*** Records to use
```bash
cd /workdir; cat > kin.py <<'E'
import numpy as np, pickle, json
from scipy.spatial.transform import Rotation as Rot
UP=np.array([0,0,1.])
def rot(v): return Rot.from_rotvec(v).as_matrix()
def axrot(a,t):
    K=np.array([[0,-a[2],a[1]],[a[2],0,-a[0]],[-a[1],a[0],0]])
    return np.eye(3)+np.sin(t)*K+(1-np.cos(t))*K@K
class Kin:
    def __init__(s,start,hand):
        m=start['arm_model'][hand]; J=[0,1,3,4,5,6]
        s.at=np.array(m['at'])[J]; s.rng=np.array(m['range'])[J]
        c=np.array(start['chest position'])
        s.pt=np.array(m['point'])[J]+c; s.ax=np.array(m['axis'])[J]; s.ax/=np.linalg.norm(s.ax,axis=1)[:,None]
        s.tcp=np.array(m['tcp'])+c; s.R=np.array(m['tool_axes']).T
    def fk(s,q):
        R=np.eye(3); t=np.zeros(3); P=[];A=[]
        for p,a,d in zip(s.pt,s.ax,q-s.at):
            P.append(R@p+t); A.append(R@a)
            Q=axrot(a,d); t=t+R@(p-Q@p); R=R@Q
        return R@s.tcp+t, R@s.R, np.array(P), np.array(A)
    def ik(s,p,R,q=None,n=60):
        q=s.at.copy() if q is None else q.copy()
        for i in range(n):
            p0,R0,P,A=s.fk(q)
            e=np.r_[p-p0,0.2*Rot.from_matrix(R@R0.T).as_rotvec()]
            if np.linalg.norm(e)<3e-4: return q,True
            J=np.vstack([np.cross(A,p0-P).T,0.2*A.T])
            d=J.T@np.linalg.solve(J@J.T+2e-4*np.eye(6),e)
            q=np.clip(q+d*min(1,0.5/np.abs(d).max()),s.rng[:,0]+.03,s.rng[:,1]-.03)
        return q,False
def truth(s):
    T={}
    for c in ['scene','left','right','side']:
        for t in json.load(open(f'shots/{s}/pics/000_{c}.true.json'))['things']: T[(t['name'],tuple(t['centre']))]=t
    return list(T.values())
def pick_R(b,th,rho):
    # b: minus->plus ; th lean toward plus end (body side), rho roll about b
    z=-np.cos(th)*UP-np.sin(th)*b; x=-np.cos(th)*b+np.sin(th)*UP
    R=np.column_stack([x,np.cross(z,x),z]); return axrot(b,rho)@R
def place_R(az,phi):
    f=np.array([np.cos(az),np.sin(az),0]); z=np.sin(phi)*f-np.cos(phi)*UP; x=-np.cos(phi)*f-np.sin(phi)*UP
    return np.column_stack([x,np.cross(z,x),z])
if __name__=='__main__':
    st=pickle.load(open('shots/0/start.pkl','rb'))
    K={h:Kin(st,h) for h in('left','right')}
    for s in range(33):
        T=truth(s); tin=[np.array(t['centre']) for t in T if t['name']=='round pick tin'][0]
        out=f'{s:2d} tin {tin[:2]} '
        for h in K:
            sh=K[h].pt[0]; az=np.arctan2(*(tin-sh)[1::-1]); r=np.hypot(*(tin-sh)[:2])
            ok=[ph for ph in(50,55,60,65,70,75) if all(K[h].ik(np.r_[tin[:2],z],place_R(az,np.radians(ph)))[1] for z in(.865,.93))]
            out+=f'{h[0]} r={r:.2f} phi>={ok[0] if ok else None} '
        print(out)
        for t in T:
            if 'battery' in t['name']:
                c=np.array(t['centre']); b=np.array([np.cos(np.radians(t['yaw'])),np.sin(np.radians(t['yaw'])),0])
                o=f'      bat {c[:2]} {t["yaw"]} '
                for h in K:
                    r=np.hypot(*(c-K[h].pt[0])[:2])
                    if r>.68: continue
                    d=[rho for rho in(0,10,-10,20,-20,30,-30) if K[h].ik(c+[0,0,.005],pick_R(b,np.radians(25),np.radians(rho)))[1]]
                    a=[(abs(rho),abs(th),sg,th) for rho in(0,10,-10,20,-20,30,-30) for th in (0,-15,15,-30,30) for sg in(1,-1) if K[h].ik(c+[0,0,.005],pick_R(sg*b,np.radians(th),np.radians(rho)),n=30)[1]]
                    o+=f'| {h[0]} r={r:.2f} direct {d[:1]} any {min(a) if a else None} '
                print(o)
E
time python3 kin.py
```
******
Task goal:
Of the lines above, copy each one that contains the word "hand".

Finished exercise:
    def __init__(s,start,hand):
        m=start['arm_model'][hand]; J=[0,1,3,4,5,6]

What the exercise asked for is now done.